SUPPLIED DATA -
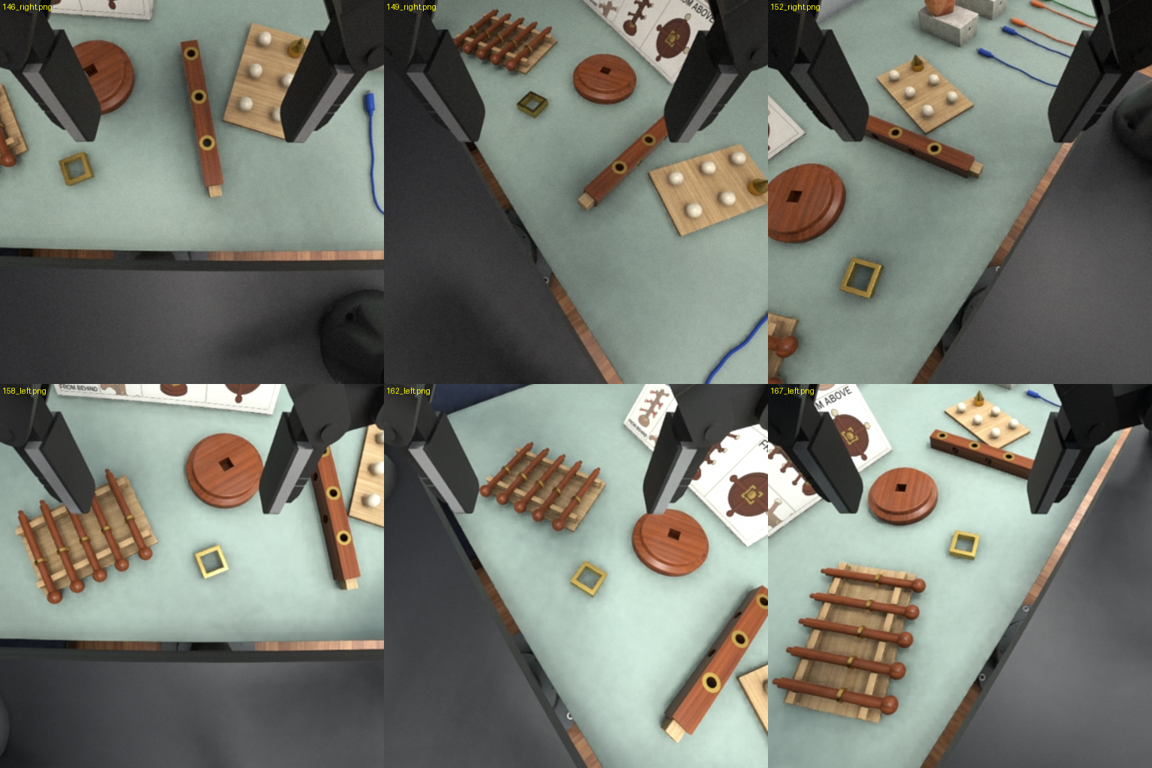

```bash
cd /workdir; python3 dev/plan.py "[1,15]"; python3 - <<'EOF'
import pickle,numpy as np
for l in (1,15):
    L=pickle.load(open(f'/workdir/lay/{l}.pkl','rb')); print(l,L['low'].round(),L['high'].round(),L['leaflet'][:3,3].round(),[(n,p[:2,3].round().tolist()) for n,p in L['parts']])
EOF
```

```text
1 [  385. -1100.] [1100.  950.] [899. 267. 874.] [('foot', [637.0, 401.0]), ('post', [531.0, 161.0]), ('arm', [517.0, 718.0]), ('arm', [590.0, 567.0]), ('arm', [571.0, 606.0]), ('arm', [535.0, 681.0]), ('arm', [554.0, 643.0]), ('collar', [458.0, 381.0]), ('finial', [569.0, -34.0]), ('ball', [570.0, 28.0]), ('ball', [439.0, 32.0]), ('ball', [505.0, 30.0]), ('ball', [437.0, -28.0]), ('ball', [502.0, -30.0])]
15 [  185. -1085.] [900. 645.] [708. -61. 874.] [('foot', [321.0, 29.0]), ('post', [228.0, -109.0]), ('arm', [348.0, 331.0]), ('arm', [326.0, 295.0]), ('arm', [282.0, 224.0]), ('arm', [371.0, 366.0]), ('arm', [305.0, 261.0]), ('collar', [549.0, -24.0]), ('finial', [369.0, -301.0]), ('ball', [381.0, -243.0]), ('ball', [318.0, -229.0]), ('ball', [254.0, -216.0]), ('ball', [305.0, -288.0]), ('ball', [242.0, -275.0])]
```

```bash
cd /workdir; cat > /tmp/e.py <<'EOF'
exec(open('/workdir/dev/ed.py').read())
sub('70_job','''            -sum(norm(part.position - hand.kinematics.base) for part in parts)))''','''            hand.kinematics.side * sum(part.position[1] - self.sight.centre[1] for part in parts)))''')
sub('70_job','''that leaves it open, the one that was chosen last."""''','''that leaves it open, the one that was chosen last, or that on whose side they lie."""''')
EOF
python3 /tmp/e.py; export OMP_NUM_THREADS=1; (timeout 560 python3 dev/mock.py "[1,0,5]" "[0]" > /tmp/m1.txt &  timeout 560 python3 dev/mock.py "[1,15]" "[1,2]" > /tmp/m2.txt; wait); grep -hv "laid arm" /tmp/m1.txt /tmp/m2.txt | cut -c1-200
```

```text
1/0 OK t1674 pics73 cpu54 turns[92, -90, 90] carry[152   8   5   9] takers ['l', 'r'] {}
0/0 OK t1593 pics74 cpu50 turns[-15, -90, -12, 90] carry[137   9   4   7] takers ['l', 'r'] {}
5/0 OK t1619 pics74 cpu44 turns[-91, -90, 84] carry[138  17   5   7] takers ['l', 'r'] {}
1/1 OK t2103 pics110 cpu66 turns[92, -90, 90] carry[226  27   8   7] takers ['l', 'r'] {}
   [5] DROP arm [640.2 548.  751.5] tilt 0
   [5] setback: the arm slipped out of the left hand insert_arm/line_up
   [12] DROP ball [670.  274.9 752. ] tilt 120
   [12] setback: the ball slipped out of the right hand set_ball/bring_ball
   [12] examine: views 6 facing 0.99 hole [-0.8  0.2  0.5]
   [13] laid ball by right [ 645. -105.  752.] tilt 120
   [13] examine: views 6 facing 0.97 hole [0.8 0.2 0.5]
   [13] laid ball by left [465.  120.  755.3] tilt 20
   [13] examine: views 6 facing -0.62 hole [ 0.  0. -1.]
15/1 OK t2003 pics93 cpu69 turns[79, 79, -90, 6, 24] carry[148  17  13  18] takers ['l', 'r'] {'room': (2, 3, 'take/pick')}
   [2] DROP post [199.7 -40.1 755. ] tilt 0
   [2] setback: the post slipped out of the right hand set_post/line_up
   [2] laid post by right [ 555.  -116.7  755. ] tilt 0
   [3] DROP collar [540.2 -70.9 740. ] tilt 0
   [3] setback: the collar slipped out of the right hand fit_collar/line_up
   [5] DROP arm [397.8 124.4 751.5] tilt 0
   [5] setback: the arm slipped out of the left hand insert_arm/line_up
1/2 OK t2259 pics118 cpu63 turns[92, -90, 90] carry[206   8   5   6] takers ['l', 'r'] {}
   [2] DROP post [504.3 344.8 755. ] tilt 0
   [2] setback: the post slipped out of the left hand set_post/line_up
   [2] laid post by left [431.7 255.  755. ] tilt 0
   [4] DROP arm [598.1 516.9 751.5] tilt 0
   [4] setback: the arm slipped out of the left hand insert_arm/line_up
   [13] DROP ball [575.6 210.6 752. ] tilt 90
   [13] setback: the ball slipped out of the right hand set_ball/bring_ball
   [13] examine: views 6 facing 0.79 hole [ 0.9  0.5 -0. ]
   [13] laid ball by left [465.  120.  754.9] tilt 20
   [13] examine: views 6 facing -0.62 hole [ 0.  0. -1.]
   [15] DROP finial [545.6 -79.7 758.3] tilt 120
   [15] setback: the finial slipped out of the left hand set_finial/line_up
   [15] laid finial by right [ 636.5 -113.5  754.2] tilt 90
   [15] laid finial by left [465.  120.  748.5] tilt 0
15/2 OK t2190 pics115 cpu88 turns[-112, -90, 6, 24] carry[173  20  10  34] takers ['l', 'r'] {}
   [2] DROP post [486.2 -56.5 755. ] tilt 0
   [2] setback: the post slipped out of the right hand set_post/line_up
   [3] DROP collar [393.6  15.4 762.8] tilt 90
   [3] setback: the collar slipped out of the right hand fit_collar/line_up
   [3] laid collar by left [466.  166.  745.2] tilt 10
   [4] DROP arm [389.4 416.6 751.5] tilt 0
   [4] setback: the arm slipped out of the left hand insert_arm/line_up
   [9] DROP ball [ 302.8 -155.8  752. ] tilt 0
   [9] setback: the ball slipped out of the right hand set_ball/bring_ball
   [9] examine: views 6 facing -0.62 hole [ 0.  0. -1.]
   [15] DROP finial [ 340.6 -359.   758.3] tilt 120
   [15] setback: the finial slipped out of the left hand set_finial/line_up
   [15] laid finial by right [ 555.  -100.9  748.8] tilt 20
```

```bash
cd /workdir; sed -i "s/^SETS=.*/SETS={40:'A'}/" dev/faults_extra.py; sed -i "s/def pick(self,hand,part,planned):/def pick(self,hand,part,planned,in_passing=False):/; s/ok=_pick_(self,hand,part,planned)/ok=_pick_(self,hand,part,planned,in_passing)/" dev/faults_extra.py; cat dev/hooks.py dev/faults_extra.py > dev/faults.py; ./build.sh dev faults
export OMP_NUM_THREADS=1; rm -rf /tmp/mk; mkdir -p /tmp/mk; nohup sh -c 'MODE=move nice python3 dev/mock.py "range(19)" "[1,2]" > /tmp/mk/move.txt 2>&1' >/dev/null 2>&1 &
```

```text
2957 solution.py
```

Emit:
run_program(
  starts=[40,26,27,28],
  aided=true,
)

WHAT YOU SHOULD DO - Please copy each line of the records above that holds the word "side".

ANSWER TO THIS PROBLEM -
sub('70_job','''            -sum(norm(part.position - hand.kinematics.base) for part in parts)))''','''            hand.kinematics.side * sum(part.position[1] - self.sight.centre[1] for part in parts)))''')
sub('70_job','''that leaves it open, the one that was chosen last."""''','''that leaves it open, the one that was chosen last, or that on whose side they lie."""''')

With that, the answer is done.